One of the more unusual soundtracks from this year’s crop of Oscar contender films comes from a relative newcomer, Dan Romer, who co-composed the score for the movie Beasts of the Southern Wild with another relative newcomer, director Benh Zeitlin.
Set in a ramshackle Louisiana delta community nicknamed “The Bathtub,” the film focuses on 6-year old Hushpuppy (Quvenshané Wallis) and the stormy relationship with her dying father, Wink (Dwight Henry). Hushpuppy, Wink and a rag-tag group of locals refuse to evacuate their town after a devastating storm and the continually rising sea – caused by melting icecaps – makes living there a near impossibility.
The score is a fine combination of traditional orchestral pieces peppered with local flavor from instruments you would expect to hear in a film about life in the Louisiana bayou. It is an emotionally rich score, unexpected from anyone scoring their first major feature film. Although Romer is a seasoned musician, he had only scored three shorts before tackling Beasts of the Southern Wild. His first score for the short Death of the Tinman was also co-composed by Zeitlin. Romer previously mixed Zeitlin’s first writer/director/editor short Egg.
Originally co-composers Romer and Zeitlin envisioned the score as mostly local sounding Cajun dance music, but as the film progressed, their idea changed. “As we started to work on it together, it seemed like it was working better using orchestral material,” Romer explained. “Although the first thing we scored was the introduction of ‘The Bathtub,’ and we used a traditional Cajun band for it, that band never came back. We scored the entire thing with temp strings, horns, piano and celesta.” After they finished the entire score, they went back and added folk instruments like accordion, guitar, banjo and different percussion instruments, to get the local flavor.

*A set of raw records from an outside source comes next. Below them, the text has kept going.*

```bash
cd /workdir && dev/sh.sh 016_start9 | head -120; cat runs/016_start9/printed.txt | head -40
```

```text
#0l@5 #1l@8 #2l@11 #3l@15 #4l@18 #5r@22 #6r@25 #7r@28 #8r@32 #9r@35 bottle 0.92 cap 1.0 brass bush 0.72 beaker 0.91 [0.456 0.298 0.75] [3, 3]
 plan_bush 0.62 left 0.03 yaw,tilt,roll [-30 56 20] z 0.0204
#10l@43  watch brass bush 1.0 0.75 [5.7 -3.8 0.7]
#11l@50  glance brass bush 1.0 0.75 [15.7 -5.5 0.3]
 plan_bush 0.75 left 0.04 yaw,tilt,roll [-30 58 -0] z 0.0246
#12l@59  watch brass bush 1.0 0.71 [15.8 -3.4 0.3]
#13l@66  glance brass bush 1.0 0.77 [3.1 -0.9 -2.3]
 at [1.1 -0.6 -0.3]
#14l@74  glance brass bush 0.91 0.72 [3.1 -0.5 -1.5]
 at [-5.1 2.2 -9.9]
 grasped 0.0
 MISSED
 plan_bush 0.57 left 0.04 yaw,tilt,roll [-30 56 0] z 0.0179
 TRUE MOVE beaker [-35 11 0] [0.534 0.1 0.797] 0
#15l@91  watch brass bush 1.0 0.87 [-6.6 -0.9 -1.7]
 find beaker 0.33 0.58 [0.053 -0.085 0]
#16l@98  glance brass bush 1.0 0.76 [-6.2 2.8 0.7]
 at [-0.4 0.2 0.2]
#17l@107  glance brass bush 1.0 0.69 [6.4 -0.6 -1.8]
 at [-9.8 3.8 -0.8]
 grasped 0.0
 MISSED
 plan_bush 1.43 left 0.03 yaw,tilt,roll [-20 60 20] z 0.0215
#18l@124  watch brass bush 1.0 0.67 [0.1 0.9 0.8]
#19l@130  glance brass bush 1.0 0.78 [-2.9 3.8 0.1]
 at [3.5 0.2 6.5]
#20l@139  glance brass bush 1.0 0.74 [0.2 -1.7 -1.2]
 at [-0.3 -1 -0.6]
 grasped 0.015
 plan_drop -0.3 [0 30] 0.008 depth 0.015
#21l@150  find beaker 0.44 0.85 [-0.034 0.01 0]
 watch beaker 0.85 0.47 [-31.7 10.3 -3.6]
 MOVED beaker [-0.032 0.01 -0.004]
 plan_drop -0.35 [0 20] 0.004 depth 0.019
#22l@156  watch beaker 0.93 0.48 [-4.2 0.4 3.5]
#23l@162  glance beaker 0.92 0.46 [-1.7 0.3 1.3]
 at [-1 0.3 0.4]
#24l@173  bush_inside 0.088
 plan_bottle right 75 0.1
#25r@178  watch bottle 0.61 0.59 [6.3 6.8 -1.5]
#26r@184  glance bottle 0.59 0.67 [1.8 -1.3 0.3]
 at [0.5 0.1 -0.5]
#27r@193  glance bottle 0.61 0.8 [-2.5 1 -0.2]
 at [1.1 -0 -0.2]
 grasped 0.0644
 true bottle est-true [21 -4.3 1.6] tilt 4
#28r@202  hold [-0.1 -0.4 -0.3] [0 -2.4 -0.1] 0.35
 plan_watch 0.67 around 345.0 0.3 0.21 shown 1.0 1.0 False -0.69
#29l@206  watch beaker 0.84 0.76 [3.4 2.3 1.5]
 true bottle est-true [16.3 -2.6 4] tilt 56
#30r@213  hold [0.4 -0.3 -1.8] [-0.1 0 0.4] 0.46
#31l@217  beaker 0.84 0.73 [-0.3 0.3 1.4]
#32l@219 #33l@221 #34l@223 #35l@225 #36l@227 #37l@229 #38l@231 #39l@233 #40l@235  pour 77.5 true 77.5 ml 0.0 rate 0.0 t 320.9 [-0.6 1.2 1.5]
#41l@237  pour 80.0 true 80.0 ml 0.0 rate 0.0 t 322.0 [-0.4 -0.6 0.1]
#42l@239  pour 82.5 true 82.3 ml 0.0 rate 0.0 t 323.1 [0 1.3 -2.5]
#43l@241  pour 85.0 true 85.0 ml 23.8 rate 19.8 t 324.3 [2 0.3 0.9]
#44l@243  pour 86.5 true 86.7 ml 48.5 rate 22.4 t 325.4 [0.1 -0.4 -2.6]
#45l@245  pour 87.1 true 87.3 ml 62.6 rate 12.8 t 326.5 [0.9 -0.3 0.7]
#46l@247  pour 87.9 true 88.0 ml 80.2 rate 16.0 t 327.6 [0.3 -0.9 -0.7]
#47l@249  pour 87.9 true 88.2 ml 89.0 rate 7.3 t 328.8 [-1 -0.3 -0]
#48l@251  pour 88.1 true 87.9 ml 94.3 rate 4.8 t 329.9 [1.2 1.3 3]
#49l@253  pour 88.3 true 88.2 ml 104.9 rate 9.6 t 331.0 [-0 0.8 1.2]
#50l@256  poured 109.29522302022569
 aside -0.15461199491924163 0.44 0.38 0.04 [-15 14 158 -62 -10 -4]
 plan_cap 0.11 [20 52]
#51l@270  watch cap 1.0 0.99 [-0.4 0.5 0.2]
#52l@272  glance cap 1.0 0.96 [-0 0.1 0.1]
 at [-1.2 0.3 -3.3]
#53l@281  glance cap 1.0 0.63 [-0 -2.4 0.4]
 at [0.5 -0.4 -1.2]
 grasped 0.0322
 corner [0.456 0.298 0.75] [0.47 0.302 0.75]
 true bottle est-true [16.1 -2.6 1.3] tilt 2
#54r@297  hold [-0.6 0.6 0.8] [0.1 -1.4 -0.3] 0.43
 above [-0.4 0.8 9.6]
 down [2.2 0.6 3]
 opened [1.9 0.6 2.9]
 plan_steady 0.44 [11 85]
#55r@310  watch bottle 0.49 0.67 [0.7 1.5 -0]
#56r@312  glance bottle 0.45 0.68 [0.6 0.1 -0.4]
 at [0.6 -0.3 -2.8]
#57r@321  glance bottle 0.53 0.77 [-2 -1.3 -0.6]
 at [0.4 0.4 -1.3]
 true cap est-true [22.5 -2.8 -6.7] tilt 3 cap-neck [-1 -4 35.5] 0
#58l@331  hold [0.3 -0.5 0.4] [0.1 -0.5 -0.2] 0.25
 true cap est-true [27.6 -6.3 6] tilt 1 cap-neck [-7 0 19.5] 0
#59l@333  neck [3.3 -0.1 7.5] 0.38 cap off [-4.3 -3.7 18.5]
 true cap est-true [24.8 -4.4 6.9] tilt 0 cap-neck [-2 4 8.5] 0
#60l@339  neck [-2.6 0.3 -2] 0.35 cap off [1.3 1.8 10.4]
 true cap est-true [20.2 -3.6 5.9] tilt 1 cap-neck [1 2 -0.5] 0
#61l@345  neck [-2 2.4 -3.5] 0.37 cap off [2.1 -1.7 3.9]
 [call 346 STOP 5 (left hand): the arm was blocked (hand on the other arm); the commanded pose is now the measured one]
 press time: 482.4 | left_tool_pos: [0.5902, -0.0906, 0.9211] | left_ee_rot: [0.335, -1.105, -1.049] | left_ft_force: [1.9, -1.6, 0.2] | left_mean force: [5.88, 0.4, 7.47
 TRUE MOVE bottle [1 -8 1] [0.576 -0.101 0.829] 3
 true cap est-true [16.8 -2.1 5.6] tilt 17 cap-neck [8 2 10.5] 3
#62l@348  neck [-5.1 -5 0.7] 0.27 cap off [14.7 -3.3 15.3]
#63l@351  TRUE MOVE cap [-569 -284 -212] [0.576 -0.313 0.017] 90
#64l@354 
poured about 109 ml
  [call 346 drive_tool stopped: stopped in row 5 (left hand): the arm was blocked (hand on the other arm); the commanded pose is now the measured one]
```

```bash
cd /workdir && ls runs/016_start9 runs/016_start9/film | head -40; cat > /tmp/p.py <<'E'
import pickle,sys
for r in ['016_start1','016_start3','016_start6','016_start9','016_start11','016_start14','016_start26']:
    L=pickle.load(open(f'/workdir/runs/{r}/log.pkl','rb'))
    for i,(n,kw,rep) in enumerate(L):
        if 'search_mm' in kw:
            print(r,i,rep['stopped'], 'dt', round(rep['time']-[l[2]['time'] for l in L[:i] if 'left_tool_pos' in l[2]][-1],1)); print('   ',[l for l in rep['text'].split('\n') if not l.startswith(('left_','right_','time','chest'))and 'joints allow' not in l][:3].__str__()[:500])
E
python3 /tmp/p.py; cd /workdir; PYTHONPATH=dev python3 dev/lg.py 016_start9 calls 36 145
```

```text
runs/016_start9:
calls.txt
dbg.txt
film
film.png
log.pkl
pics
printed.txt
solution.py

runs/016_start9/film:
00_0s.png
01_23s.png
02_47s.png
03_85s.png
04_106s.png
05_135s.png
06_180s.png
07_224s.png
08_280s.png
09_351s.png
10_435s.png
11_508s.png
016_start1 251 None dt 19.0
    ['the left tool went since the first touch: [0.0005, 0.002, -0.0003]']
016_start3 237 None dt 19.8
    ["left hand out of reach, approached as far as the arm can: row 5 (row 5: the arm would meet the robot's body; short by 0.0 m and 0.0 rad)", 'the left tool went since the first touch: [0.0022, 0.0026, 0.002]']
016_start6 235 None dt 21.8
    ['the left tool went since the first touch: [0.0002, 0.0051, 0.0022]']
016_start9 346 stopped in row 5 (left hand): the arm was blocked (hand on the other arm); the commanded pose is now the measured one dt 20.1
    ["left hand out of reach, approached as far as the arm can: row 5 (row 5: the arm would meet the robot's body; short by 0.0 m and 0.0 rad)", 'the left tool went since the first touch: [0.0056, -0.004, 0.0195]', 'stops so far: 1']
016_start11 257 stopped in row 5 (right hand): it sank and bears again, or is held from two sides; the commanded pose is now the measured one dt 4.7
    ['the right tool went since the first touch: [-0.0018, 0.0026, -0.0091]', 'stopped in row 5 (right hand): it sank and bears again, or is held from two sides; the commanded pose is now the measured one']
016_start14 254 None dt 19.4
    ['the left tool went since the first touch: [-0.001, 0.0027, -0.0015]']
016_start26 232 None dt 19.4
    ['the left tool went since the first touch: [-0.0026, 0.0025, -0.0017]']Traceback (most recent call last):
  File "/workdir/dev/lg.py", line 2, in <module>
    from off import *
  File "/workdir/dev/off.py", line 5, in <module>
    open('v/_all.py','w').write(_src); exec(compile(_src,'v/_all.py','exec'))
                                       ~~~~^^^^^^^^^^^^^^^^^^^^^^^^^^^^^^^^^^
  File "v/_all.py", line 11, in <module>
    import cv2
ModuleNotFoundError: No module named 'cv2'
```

One musical piece – used when Hushpuppy is told that everyone dies and she insists, “Not my Daddy” – was so emotional, they had to keep taking breaks while recording it.
The most difficult scene to score was one where some of the locals, including Wink, blow up the levee to help drain the floodwaters. It was also the turning point for them in terms of understanding the score and its relationship to story. “It was difficult for us, because we had not figured out that the score had to be from Hushpuppy’s perspective,” shares Romer. “We were scoring it like an action sequence, and that seemed appropriate, but Hushpuppy did not understand what was truly going on, so from her point of view, it was not an action scene. Once we figured that out, the scene made sense.”
That revelation influenced the whole picture, which originally was about all of the diverse characters that lived in “The Bathtub.” When they decided to focus on Hushpuppy, the picture jelled. Since most of the footage had been shot from four feet off of the ground, they had already instinctively known that it would be from her perspective, both literally and figuratively. The music led them back to the story.